The top gainers on the Sensex were Tata Power up by 1.10%, Sun Pharma up by 0.56%, ICICI Bank up by 0.15% and NTPC up by 0.10%. On the flip side, Sterlite Industries down by 4.09%, BHEL down by 3.31%, L&T down by 2.89%, SBI down by 2.74% and Hero MotoCorp down by 2.48% were the top losers on the Sensex.

Meanwhile, constituted to liberalise the India's foreign direct investment (FDI) policy, the Arvind Mayaram committee has recommended nine sectors be categorised as those where Indian ownership and control will be mandatory. These sectors include FM radio, print media (news & current affairs), stock exchanges along with depositories and clearing corporation, power exchanges, petroleum & natural gas refining, insurance, defence production and private security agencies among others.

The committee has suggested keeping the FDI cap at 49 per cent in these nine sectors through the automatic route except for defence production and private security agencies to protect India's strategic interests in these sectors and will be subject to FIPB scrutiny. Further, it has also clarified that FDI will not include portfolio investments in insurance and petroleum & natural gas refining.

The proposal is currently needed to be vetted by the Foreign Investment Promotion Board (FIPB) and if accepted will lead to significant liberalization of some sectors, such as commodity exchanges, stock exchanges and insurance, in which FDI up to 49 per cent will be allowed.

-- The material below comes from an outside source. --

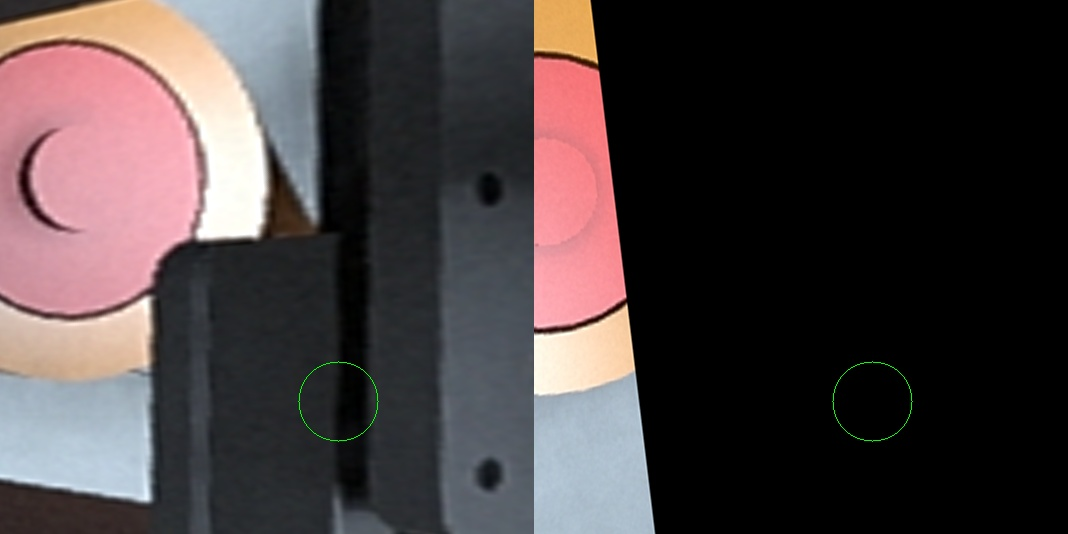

The panel has also suggested for 100 per cent foreign investment in those sectors where Indian control and ownership are not material. Presently, 100 per cent FDI is allowed under the automatic route in infrastructure, energy and manufacturing sectors.

Further, there are many sectors in India, which are still in their nascent stage and require financial security and the panel has also recommended many sectors including IP services in telecom, broadcasting carriage services, uplinking and down linking of non-news and current affairs and TV channels, printing among others for 100 per cent FDI under automatic route.  

The CNX Nifty is currently trading at 5,586.60, down by 81.05 points or 1.43% after trading in a range of 5,640.00 and 5,582.90. There were 5 stocks advancing against 45 declines on the index.

The top gainers of the Nifty were Tata Power up by 1.41%, Lupin up by 0.97%, Sun Pharma up by 0.69%, HCL Tech up by 0.37% and NTPC up by 0.28%. On the flip side, JP Associate down by 11.36%, DLF down by 7.79%, Ranbaxy Laboratories down by 6.41%, Cairn India down by 5.33% and Kotak Bank down by 4.18% were the major losers on the index.

Most of the Asian equity indices were trading in red; Shanghai Composite tumbled 5.30%, Hang Seng declined 2.22%, Jakarta Composite slipped 1.69%, KLSE Composite dropped 0.97%, Nikkei 225 contracted 1.26%, Straits Times decreased 1.29%, KOSPI Composite dropped 1.31% and Taiwan Weighted was down by 0.45%.

The European markets were trading in red; France’s CAC 40 was down 1.17%, Germany’s DAX lost 1.33% and the United Kingdom’s FTSE 100 edged higher by 1.55%.